In 2017, Daniel's freshman year at Auburn, he appeared in 17 games (making 16 starts) in which he went 4–3 with a 5.89 ERA over 70 1/3 innings. The next season, he pitched 66 2/3 innings, striking out seventy batters and pitching to a 4.86 ERA. Following the season's end, he was selected by the Milwaukee Brewers in the 11th round of the 2018 Major League Baseball draft but did not sign. In 2017, he played collegiate summer baseball with the Brewster Whitecaps of the Cape Cod Baseball League, and returned to the league in 2018 with the Chatham Anglers. As a junior in 2019, Daniel was Auburn's Opening Night starter and pitched two innings before being removed with an arm injury that eventually required Tommy John surgery and forced him to miss the remainder of the season.

==Professional career==
===Los Angeles Angels===
The Los Angeles Angels drafted Daniel in the seventh round, with the 211th overall selection, of the 2019 Major League Baseball draft, and he signed with the team. He did not play in 2019 after signing, and did not play a game in 2020 due to cancellation of the minor league season because of the COVID-19 pandemic. He made his professional debut in 2021 with the Tri-City Dust Devils of the High-A West and was promoted to the Rocket City Trash Pandas of the Double-A South in late June. In early September, he was promoted to the Salt Lake Bees of the Triple-A West. Over 23 games (22 starts) between the three teams, Daniel went 4–7 with a 3.92 ERA and 154 strikeouts over 114 2/3 innings. He returned to Salt Lake to begin the 2022 season.

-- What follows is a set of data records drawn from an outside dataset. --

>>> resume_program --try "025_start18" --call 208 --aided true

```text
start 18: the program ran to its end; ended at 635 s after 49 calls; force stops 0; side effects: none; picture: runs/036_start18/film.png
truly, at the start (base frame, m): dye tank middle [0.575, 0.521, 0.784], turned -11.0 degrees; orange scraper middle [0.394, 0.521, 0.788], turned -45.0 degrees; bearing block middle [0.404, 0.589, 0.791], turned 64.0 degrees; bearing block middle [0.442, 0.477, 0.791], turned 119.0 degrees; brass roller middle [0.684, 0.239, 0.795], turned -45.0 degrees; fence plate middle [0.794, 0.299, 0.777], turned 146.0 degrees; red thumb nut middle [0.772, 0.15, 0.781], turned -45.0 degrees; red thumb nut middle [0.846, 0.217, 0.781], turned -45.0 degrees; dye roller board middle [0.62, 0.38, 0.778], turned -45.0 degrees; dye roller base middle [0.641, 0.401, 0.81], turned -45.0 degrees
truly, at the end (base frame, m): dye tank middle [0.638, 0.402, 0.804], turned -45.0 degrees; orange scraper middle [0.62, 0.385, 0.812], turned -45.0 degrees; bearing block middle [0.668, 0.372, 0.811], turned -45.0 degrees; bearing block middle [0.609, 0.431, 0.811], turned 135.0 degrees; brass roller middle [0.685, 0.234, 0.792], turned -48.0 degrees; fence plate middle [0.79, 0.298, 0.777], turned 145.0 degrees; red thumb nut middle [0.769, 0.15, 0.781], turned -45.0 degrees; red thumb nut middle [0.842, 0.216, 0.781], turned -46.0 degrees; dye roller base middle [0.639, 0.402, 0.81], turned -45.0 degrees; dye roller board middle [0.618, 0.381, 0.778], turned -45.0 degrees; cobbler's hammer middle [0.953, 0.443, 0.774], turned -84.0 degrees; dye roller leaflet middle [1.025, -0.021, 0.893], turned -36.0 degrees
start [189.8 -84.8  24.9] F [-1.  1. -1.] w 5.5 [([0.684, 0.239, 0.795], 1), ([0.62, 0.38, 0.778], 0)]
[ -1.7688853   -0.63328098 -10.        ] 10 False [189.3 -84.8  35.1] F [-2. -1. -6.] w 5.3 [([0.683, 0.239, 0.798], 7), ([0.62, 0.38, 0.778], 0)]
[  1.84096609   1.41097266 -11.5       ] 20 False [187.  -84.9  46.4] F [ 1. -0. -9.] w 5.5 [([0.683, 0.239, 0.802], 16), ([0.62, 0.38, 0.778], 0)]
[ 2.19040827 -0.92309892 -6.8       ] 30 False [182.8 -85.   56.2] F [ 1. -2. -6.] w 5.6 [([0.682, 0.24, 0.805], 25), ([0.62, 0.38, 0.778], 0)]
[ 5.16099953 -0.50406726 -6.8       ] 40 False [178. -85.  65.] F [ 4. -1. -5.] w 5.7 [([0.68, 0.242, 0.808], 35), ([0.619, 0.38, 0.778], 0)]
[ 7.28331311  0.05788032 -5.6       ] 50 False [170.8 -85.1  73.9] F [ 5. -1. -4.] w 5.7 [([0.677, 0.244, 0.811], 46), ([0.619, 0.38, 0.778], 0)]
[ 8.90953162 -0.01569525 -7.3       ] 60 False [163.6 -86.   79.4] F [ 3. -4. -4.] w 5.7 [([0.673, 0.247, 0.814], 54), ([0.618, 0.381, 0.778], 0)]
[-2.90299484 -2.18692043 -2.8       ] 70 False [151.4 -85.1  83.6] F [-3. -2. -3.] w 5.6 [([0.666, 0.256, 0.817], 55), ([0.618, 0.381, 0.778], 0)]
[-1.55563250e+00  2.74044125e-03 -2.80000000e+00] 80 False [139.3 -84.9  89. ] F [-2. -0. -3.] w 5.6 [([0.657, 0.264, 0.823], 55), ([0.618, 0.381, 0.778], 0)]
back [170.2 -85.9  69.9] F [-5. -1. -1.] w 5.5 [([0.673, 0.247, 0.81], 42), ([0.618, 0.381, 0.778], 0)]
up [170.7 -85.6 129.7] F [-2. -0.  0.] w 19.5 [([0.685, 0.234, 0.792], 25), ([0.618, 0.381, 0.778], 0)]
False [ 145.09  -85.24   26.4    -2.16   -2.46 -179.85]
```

On June 11, 2022, the Angels selected Daniel's contract and promoted him to the major leagues. He was optioned back to Salt Lake two days later without making an appearance. He played in the minor leagues with Salt Lake the remainder of the season, going 6–7 with a 4.49 ERA and 83 strikeouts over 102 1/3 innings.

On February 16, 2023, prior to the season, Daniel was placed on the 60-day injured list with a right shoulder strain. He was activated from the injured list on August 31 and subsequently optioned to Salt Lake. On September 7, 2023, the Angels promoted Daniel to the major leagues, and he made his MLB debut that night, throwing three scoreless innings in relief against the Cleveland Guardians.

Daniel was optioned to Salt Lake to begin the 2024 season. On June 27, 2024, Daniel made his first MLB start at Angel Stadium versus the Detroit Tigers, pitching eight scoreless innings in which he gave up four hits, eight strikeouts, and no runs or walks, earning his first MLB win. In six starts for the Angels, he struggled to a 1–4 record and 6.23 ERA with 28 strikeouts across 30 1/3 innings pitched. Daniel also made 21 starts for Salt Lake, going 9-7 with a 5.42 ERA. Daniel was designated for assignment following the acquisition of Chuckie Robinson on December 18.

===Atlanta Braves===
On December 20, 2024, Daniel was traded to the Atlanta Braves in exchange for Mitch Farris. Daniel was optioned to the Triple-A Gwinnett Stripers to begin the 2025 season. In three appearances (two starts) for Atlanta, he logged an 0–1 record and 5.40 ERA with nine strikeouts over 10 innings of work. On August 16, Daniel was removed from the 40-man roster and sent outright to Triple-A Gwinnett. He elected free agency following the season on November 6.

===Cincinnati Reds===
On January 22, 2026, Daniel signed a minor league contract with the Cincinnati Reds. He made 19 appearances (18 starts) for the Triple–A Louisville Bats, compiling a 5–8 record and 4.71 ERA with 93 strikeouts across 93 2/3 innings pitched. Daniel was released by the Reds organization on July 29.

===KT Wiz===
On July 30, 2026, Daniel signed with the KT Wiz of the KBO League.